Sunday, September 23, 2012

Angharad Davies, Tisha Mukarji, Dimitra Lazaridou-Chatzigoga – Outwash (Another Timbre, 2012) ****½


Lately I’ve been reading Seth Kim-Cohen’s excellent book In the Blink of an Ear, which argues that post-Cagean sound art has been short-changed by an unwavering adherence to Pierre Schaeffer’s “sound-in-itself” approach, and that the discourse surrounding the sonic arts should more appropriately be placed within a larger social, philosophical, and political context.  Another Timbre is a label that seems to be heading in the “expanded” direction that Kim-Cohen advocates. They’ve released countless above-average recordings, most in the quiet, detail-oriented vein of modern free improvisation. A lot of this music shares characteristics with the “EAI” genre, but it is often much more than that, thoughtful music that it would be unfair to pigeonhole into one arbitrary subgenre or another. Outwash continues in this tradition.

There’s a cool, late-night atmosphere to Outwash, something fragile about its constitution, like the careful formation of icicles. And perhaps ice lends the right idea: “Outwash”–as well as the glacier-themed track titles themselves—are perfectly suited to the music within, slow fingers of sound that seem to reach out tentatively from something big and still just outside of earshot or awareness. Violin, piano, and zither both make the music and don’t, so far removed are they from typically safe musical deployments. Davies’ violin is a sparse but crucial component, a presence that never really dominates the music but would leave an enormous void if it were missing.  Lazaridou-Chatzigoga is reminiscent of Davies’ brother Rhodri in many ways: she approaches the zither much as he does the harp, plying unnatural sonorities from the instrument using objects on the strings or e-bows. Both seep around the murky din of Mukarji’s prepared piano, its hollow resonances ringing like struck pillars of ice.

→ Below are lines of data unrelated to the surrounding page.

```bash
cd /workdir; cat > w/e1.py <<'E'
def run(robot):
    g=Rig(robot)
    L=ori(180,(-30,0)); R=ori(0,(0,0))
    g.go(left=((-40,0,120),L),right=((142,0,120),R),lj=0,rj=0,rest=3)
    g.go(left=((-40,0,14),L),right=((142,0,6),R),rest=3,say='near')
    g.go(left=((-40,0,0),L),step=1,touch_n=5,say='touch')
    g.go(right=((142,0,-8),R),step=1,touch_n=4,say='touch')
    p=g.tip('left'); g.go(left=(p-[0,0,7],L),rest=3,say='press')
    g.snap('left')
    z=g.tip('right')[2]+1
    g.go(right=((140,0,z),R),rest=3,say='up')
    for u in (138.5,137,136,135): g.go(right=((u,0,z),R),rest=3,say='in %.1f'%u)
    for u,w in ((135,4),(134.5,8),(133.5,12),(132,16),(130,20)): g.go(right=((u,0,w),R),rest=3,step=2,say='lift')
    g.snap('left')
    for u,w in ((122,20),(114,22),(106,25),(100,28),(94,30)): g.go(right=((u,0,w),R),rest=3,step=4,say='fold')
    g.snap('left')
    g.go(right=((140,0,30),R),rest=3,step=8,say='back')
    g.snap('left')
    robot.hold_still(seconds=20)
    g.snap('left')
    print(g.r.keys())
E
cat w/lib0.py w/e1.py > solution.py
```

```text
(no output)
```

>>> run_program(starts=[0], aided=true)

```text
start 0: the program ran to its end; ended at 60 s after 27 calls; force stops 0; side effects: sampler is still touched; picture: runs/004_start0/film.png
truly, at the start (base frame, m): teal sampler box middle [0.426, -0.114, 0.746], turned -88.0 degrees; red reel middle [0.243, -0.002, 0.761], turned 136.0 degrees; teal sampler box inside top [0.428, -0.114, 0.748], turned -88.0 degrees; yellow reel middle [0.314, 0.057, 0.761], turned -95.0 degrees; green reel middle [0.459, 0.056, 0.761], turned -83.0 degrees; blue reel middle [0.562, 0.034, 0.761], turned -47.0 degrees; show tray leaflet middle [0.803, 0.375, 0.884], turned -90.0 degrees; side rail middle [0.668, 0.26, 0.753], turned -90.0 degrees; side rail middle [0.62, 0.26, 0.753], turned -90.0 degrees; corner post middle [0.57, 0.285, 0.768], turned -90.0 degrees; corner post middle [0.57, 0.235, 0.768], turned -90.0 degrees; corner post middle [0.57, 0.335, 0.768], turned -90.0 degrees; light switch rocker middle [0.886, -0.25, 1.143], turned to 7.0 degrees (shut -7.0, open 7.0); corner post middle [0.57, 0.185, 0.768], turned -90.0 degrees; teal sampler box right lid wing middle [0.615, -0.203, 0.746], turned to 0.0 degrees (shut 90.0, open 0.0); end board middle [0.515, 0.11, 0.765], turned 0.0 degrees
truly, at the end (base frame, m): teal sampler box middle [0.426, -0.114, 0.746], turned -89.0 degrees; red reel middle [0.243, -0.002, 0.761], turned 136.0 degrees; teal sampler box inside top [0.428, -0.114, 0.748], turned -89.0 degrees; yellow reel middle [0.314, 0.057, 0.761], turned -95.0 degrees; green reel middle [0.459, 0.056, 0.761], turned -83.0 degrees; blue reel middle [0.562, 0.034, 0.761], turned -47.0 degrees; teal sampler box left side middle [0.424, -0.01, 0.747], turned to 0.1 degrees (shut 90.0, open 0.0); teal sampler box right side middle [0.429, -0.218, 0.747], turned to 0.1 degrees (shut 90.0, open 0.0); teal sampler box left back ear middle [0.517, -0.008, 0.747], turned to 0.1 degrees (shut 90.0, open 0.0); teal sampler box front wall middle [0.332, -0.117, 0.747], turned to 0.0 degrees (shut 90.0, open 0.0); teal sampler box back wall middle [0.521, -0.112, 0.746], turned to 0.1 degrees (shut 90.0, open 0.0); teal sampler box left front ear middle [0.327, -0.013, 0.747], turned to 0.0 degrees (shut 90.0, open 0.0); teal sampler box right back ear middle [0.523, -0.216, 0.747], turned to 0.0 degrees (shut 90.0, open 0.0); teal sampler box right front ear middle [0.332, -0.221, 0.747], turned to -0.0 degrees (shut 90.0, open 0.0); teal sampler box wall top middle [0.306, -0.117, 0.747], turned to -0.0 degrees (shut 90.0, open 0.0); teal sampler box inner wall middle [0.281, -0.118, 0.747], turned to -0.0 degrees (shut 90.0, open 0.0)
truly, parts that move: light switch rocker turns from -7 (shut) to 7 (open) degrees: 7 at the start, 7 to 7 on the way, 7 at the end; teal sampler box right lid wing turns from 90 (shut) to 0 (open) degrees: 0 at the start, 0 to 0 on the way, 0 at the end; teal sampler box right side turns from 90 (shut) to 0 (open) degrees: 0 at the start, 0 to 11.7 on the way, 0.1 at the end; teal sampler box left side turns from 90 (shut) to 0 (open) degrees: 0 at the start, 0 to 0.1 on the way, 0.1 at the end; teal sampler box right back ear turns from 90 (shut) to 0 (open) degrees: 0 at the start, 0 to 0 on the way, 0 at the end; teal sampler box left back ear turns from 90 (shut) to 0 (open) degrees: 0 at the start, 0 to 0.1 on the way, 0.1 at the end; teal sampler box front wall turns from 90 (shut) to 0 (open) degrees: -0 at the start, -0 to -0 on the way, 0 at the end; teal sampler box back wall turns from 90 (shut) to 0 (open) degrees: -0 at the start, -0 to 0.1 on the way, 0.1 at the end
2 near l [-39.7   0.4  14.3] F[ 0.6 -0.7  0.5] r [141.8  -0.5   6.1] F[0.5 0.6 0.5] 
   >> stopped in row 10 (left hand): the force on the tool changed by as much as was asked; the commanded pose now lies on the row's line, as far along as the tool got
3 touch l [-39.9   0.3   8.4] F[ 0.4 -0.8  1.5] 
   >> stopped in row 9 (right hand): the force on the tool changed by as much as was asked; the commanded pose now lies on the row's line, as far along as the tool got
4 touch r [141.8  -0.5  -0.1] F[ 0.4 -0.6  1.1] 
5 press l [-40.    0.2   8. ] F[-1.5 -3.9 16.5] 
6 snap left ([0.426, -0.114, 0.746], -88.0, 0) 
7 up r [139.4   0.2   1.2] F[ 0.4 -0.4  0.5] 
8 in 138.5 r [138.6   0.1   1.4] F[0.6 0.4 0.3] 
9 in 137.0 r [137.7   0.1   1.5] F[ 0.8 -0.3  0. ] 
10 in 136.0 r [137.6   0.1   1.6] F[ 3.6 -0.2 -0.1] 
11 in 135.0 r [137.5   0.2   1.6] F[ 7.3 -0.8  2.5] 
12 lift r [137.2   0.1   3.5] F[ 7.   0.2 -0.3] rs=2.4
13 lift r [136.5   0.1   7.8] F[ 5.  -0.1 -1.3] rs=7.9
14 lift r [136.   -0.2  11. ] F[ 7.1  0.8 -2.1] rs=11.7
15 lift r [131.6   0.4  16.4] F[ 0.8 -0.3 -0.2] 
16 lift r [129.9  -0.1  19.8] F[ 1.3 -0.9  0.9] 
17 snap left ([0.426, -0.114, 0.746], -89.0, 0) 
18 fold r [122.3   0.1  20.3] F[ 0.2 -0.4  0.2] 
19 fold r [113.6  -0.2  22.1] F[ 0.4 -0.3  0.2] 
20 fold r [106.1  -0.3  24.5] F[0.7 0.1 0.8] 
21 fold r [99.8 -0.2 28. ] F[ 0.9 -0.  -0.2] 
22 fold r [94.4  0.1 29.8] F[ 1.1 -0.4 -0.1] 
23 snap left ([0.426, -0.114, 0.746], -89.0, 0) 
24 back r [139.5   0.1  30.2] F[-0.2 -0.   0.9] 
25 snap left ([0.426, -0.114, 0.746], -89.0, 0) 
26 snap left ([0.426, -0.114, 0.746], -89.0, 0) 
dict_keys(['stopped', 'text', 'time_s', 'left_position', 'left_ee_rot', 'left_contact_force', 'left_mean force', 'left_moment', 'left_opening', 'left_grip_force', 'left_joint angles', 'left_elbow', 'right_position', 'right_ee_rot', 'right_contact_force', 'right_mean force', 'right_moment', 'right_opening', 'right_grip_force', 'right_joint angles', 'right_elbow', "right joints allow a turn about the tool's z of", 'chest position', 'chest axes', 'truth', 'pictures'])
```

In an interview on the label website, Mukarji likens the music to full sentences, as opposed to the clipped punctuation or phrases of some improvisation. It’s a metaphor that ties in nicely with Lazaridou-Chatzigoga’s Ph.D. in theoretical linguistics and her interest in how we glean meaning from combinations of signs and symbols. But in what at first seems a strange turn, Mukarji later states that music “should never hold a message.” Maybe in the context of Lazaridou-Chatzigoga’s day job this is true—it takes a whole different realm of semantics to address Outwash. But a lack of some linguistic message doesn’t equate to a lack of meaning, and this is where Mr. Schaeffer gets tossed out the window: music may not be a language, but it’s also not just sound and sound alone. There’s something rich and meaningful and wildly difficult to articulate about improvised music; maybe some warm and revealing thing about our humanity that we understand at the gut level. We feel these convergences of sound to be rife with meaning, that they are inextricably entwined in our webs of culture and experience.

Cold as this glacial music may be, these three ladies have truly conjured that ineffable, soul-warming something, and Outwash is one of the most captivating records of the year.